Me, I’m into two terrific audible books. Sutton Foster’s Hooked, about the Broadway star’s relationship with her personality disordered mother. And Hello, Molly, the SNL star Molly Shannon’s story, anchored by her own conflicted relationship with her alcoholic, charismatic father. Shannon grew up a few blocks from where I was growing up at the same time, me on Norwood Road, she on Winchell Road, in Shaker Heights. Her story of stowing away with her friend at age 13 on a New York-bound flight, and getting away with it? Worth the price of admission.

And from Ann:

I listened to Rachel Kushner read a fantastic Edna O’Brien story, “Come Into the Drawing Room, Doris” 

And more recommended viewing from Ann:

Annabelle and I gobbled up all of The Staircase, with Colin Firth as the creepy Michael Petersen and Toni Collette as the wife he very likely murdered.

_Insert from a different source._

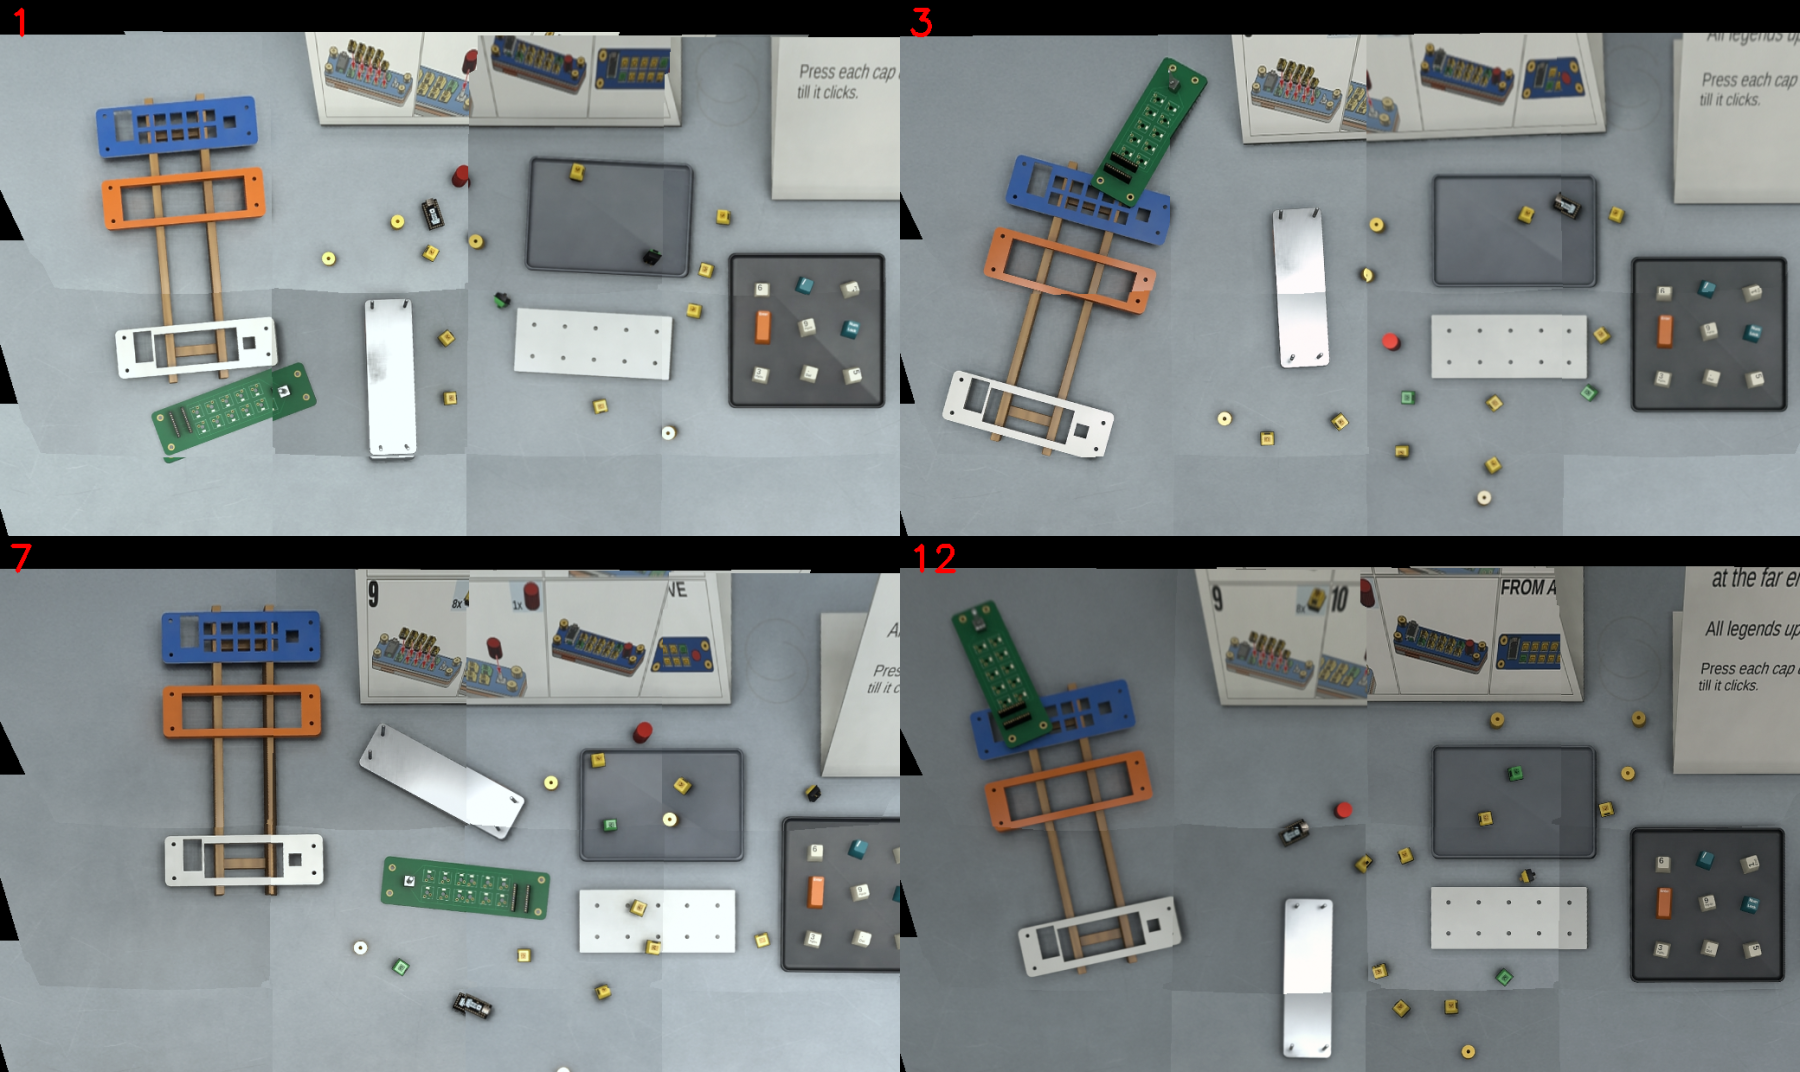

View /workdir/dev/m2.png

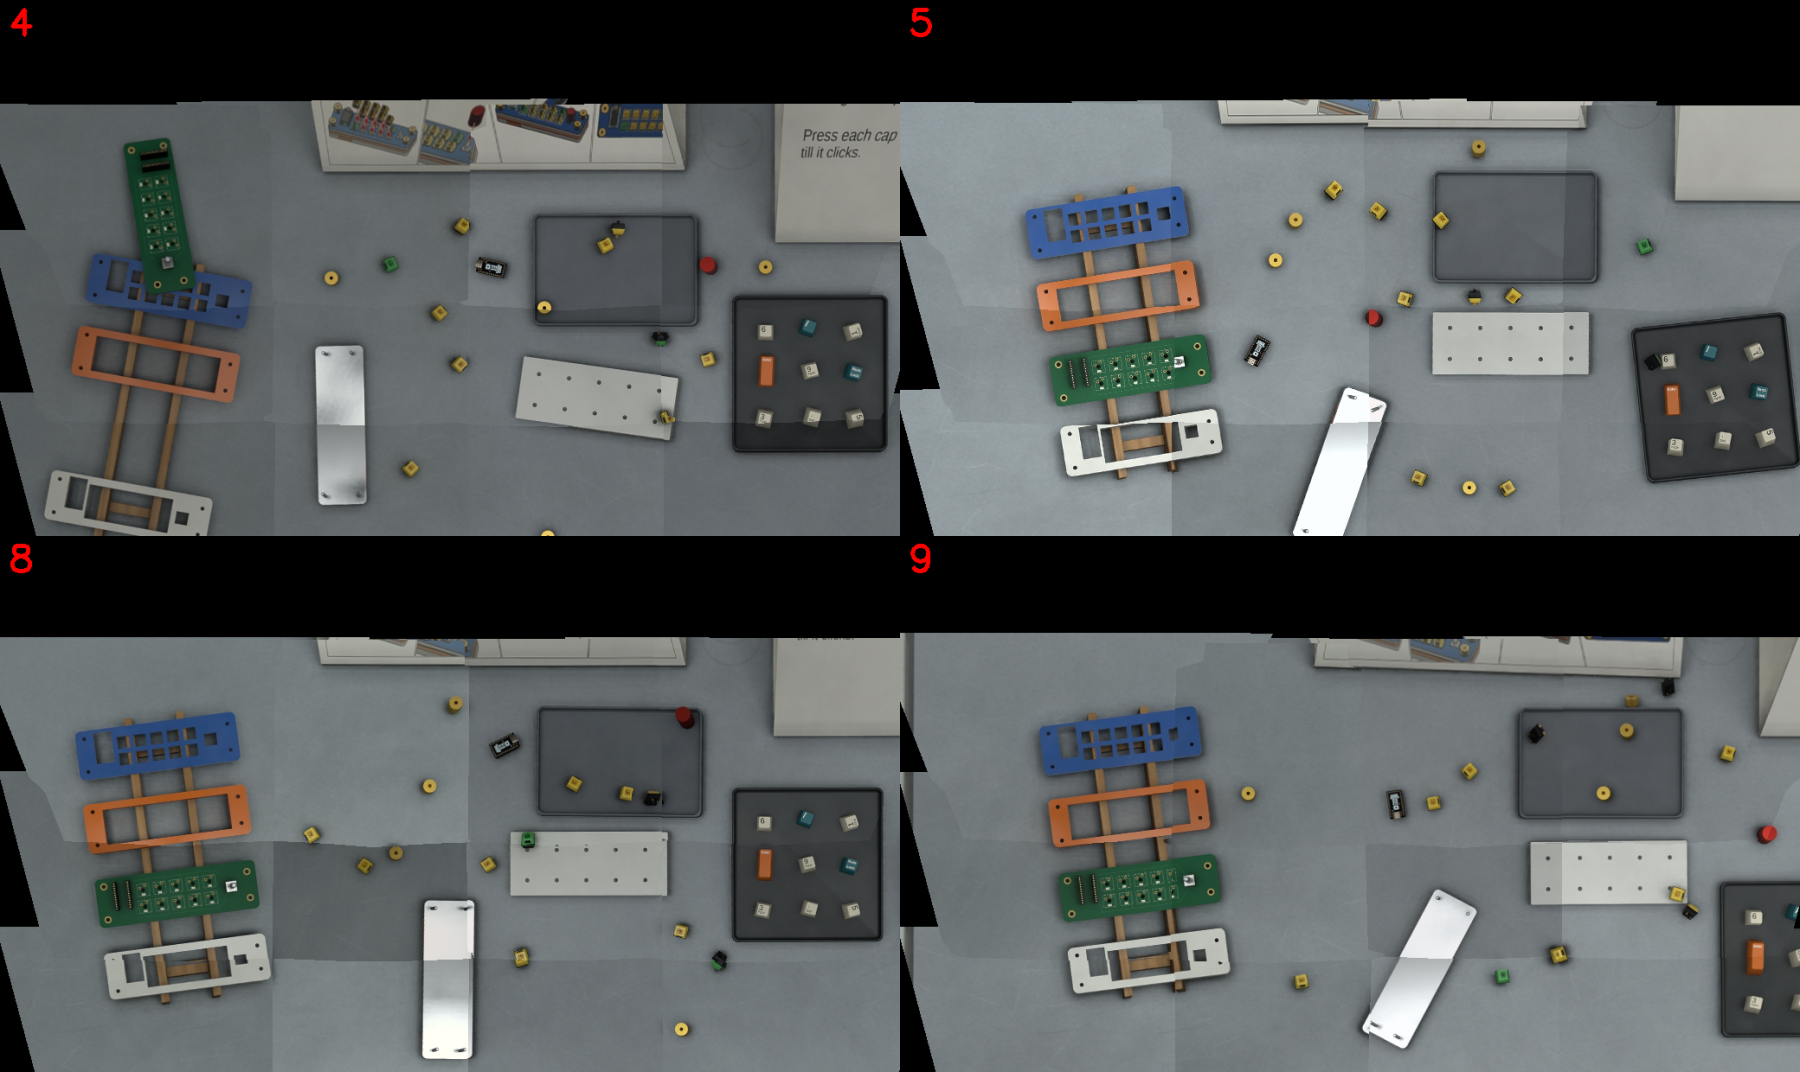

And from both of us on more streaming recs: Peaky Fucking Blinders! Final season. (But not the end of the Blinders.)

Links we’ve loved…

David Sedaris is still going strong with his latest book of essays. Here’s how he eats.

This is a fascinating review of a book that asks what rocks can teach us. Thanks, Stephen Metcalf and Slate Culture Gabfest.

Are you a cat person? I am. We always had cats growing up, and I now live with two perfectly eccentric cats, Gertrude and Hermia. I loved this story about the cats of Iceland, these “elegant assassins.”

Do you know the writer Mary Norris, native Clevelander, long time “comma queen” of The New Yorker, and author of the memoir Between You and Me (excellent, btw), writes about how to use a hyphen (and why the New Yorker hyphenates teen-ager).

Not long ago, Ann and I saw The Lehman Trilogy, about the history of Lehman Brothers. It is, without question, the best Broadway show I’ve ever seen. It won the Tony this year for best play. It was directed by Sam Mendez, who also directed the movies American Beauty (his first film; he was so green, he didn’t even know to say “CUT!” at the end of the scene; he won best director, best movie and more), Revolutionary Road, and Skyfall , among many others. Here’s a New Yorker profile of this extraordinary artist.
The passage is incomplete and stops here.